ESPE Yearbook of Paediatric Endocrinology

J Clin Endocrinol Metab. 2020 Jun 1;105(6):dgz260. Abstract: https://pubmed.ncbi.nlm.nih.gov/31821448/

In brief: In large kindred including five hypophosphatemic rickets (HR) patients with a pattern of autosomal dominant inheritance, a novel c.979–96 T>A variant in the SGK3 gene segregated perfectly with the phenotype, i.e. present in all 5 patients and in none of the healthy family members, providing strong support for its causation.

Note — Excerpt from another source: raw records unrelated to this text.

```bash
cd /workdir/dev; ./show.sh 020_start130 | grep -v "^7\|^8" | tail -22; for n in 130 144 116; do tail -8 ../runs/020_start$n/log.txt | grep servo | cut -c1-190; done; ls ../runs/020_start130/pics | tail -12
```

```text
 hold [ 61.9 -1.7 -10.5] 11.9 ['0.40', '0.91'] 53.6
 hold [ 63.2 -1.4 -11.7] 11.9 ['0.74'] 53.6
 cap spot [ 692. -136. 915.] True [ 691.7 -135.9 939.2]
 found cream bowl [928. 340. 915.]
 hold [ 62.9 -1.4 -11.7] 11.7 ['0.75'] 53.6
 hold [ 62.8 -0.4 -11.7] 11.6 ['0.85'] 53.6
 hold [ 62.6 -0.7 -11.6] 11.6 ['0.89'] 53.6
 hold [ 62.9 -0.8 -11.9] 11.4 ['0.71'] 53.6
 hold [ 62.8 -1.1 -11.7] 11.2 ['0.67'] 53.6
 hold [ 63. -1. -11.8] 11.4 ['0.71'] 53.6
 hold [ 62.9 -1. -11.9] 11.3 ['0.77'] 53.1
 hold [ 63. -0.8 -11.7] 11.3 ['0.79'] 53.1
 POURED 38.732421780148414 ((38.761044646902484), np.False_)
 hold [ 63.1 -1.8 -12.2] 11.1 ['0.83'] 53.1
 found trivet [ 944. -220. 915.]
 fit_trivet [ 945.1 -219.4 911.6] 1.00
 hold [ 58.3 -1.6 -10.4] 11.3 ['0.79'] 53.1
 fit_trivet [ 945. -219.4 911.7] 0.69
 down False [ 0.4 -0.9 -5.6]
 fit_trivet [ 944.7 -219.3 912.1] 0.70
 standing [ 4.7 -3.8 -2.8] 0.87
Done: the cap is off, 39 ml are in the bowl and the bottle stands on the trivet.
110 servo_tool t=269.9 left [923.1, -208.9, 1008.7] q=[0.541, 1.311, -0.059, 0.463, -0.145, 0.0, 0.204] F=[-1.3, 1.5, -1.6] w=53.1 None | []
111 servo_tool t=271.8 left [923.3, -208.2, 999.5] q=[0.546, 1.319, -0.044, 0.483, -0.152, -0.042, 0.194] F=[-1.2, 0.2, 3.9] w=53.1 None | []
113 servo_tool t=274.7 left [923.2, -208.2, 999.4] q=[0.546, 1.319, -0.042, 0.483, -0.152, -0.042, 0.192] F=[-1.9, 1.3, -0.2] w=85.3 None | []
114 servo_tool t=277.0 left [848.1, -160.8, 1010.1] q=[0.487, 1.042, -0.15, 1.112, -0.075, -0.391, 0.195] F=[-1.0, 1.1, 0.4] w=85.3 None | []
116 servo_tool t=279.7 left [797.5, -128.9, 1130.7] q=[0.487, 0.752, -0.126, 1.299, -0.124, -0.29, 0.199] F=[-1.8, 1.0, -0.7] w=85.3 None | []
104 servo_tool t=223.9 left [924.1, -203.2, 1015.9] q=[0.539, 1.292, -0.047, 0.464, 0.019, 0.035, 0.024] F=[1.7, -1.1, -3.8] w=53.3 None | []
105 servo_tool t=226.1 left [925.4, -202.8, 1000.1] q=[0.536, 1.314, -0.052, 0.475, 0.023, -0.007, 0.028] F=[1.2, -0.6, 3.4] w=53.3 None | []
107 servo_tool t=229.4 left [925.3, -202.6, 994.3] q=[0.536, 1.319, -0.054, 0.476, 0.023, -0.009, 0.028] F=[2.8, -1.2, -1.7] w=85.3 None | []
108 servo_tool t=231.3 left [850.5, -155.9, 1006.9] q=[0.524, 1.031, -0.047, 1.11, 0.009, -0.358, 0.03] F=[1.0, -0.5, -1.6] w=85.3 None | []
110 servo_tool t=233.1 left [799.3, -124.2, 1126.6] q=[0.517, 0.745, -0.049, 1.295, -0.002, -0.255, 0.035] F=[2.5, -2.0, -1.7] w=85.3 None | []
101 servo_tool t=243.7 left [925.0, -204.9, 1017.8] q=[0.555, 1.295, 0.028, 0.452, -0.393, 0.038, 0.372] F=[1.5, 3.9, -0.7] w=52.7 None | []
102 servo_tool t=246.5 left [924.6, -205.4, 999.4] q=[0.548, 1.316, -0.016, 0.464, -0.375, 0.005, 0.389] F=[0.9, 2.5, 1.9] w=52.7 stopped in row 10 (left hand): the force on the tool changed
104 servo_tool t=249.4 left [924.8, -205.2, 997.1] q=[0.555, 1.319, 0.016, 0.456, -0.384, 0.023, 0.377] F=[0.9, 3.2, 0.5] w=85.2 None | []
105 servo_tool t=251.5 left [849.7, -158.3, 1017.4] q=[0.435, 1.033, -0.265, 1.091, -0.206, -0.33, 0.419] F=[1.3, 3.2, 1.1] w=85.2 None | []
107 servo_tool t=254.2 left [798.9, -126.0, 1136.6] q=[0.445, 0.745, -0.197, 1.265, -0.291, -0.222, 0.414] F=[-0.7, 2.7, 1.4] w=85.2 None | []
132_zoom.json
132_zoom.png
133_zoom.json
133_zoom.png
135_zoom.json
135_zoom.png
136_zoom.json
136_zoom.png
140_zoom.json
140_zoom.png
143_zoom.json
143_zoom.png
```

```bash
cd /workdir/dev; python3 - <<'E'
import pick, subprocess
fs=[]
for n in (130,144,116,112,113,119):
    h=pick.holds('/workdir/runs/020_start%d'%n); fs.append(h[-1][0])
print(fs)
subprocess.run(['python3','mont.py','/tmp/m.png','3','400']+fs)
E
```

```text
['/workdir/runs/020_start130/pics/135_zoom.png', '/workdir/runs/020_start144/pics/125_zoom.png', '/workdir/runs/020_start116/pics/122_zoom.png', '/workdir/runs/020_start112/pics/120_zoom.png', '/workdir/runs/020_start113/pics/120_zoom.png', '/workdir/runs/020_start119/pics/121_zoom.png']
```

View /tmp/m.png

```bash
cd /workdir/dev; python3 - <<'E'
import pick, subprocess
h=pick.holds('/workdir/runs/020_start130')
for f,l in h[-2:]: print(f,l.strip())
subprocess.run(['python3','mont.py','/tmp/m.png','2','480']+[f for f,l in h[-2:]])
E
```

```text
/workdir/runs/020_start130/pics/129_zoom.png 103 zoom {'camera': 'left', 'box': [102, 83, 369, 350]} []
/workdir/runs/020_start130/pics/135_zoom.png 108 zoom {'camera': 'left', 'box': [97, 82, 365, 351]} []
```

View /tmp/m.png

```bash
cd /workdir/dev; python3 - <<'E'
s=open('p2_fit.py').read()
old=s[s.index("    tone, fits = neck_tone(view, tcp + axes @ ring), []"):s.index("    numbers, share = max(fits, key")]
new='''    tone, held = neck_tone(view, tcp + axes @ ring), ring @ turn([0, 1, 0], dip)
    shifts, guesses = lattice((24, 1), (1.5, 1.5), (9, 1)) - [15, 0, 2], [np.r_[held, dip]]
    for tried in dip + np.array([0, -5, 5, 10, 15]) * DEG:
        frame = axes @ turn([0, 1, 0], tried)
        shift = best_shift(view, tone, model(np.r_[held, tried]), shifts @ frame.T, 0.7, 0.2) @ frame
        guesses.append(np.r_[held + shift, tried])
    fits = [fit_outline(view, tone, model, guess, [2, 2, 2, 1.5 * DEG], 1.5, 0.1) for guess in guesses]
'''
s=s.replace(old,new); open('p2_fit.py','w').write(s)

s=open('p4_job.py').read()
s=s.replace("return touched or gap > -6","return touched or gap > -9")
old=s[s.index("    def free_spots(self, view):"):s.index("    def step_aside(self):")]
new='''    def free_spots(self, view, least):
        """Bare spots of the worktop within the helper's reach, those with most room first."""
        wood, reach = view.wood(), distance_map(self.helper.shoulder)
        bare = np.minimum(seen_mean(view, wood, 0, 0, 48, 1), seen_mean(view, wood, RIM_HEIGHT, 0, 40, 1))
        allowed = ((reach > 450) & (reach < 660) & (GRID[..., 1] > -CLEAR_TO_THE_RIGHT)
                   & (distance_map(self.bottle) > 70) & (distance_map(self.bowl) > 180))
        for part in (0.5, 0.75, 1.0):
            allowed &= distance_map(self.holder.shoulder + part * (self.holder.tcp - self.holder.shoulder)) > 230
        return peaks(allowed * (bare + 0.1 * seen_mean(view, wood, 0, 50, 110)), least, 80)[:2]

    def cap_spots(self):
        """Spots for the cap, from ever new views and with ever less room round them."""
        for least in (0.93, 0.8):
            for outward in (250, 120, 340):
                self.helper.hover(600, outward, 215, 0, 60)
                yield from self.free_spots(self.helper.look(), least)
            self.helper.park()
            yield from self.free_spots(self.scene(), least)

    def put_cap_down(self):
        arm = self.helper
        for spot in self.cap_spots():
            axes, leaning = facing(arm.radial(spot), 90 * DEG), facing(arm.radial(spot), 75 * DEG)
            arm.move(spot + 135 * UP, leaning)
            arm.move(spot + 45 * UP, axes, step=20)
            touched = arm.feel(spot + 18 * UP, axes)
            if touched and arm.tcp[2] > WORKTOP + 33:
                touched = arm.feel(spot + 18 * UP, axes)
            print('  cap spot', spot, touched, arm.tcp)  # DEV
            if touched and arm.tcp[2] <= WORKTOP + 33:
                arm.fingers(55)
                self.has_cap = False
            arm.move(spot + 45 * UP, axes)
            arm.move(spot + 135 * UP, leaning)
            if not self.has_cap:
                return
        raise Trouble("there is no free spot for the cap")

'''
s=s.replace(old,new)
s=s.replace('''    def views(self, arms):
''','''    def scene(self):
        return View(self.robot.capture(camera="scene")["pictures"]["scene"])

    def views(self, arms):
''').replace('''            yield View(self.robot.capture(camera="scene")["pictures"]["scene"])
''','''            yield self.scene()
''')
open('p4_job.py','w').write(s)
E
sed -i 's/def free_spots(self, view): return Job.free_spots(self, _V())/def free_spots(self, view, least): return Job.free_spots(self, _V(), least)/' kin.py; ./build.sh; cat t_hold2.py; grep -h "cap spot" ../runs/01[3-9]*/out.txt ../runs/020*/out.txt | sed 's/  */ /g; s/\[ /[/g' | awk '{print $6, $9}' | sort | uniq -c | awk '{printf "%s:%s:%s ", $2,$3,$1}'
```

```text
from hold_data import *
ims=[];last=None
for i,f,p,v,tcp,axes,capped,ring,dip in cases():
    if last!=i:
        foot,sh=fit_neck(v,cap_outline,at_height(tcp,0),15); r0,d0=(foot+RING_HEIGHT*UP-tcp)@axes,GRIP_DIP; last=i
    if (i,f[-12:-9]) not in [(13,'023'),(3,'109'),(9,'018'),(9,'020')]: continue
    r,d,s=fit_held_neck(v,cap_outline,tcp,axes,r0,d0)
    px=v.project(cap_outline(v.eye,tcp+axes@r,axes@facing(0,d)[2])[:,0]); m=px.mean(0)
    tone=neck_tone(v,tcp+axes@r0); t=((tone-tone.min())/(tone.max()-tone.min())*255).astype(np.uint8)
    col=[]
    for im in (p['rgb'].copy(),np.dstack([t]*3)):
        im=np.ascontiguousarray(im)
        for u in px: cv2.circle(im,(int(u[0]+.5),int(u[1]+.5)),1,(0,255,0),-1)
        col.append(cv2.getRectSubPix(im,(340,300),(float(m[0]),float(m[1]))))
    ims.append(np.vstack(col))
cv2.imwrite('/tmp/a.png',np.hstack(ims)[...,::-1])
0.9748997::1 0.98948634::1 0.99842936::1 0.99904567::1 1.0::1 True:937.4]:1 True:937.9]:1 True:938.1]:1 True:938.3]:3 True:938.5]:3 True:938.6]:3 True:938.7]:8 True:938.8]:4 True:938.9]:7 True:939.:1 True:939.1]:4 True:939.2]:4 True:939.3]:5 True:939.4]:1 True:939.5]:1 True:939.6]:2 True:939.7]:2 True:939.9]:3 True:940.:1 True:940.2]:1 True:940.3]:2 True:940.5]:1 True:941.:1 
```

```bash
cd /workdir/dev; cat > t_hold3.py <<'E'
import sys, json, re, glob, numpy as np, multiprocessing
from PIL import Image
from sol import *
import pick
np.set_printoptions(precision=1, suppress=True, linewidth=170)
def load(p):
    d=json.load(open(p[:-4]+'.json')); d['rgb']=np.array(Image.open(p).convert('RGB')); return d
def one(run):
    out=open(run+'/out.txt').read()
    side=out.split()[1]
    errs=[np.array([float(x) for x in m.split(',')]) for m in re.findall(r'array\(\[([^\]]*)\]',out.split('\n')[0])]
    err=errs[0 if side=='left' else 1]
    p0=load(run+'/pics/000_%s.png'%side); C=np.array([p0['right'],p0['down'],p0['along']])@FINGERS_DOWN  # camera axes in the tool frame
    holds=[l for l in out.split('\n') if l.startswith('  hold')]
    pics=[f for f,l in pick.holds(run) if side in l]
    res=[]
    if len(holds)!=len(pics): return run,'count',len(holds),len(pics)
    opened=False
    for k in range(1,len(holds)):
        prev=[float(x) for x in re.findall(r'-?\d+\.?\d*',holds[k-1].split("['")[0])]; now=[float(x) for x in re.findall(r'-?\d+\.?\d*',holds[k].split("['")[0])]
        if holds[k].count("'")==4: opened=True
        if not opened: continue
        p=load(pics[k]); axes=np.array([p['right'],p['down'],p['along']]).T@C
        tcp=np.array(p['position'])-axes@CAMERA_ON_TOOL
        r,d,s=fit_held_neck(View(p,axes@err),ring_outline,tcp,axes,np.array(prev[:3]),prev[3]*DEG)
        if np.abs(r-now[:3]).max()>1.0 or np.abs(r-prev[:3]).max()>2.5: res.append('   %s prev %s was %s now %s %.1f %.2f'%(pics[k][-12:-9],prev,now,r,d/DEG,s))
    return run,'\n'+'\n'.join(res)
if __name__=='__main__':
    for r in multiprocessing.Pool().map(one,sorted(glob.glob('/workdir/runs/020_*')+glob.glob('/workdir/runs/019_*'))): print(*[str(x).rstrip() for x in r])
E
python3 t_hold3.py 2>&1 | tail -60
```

Comment: Hereditary hypophosphatemic rickets (HR) is a group of renal phosphate wasting disorders. X-linked HR, caused by genetic variant in the PHEX gene is the most common hereditary form of HR representing about 80% of all cases, while the rest are caused by variants in FGF23, DMP1, ENPP1, CLCN5, SLC9A3R1, SLC34A1, or SLC34A3 genes.

The Index case was a 3-year-old female who was referred for short stature and bone deformities of the lower limbs. Mother, maternal grandmother, aunt, and a cousin were also affected with short stature and bone deformities. Biochemical and radiological investigations were confirmative of hypophosphatemic rickets with hypophosphatemia and reduced renal tubular phosphate reabsorption. Patients and their family members were negative for PHEX and FGF23 mutations. Exome sequencing was subsequently performed to identify novel candidate genes. No copy number variation was observed in the genome using CytoScan HD array analysis. Also, no mutations were found in DMP1, ENPP1, CLCN5, SLC9A3R1, SLC34A1, or SLC34A3 by exome sequencing.

A novel c.979–96 T>A variant in the SGK3 gene inherited in an autosomal dominant pattern was found in all 5 affected individuals and was absent in all unaffected family members that were tested. This gene codes for SGK3 (serum and glucocorticoid-regulated kinase 3), a serine/threonine kinase closely related to Akt. It has been shown to regulate renal tubular phosphate transport and bone density. The mutation is located 1 bp downstream of a highly conserved adenosine branch point, resulted in exon 13 skipping and in-frame deletion of 29 amino acids and therefore disruption of the protein tertiary structure and part of the protein kinase domain and is thus likely a loss-of-function variant.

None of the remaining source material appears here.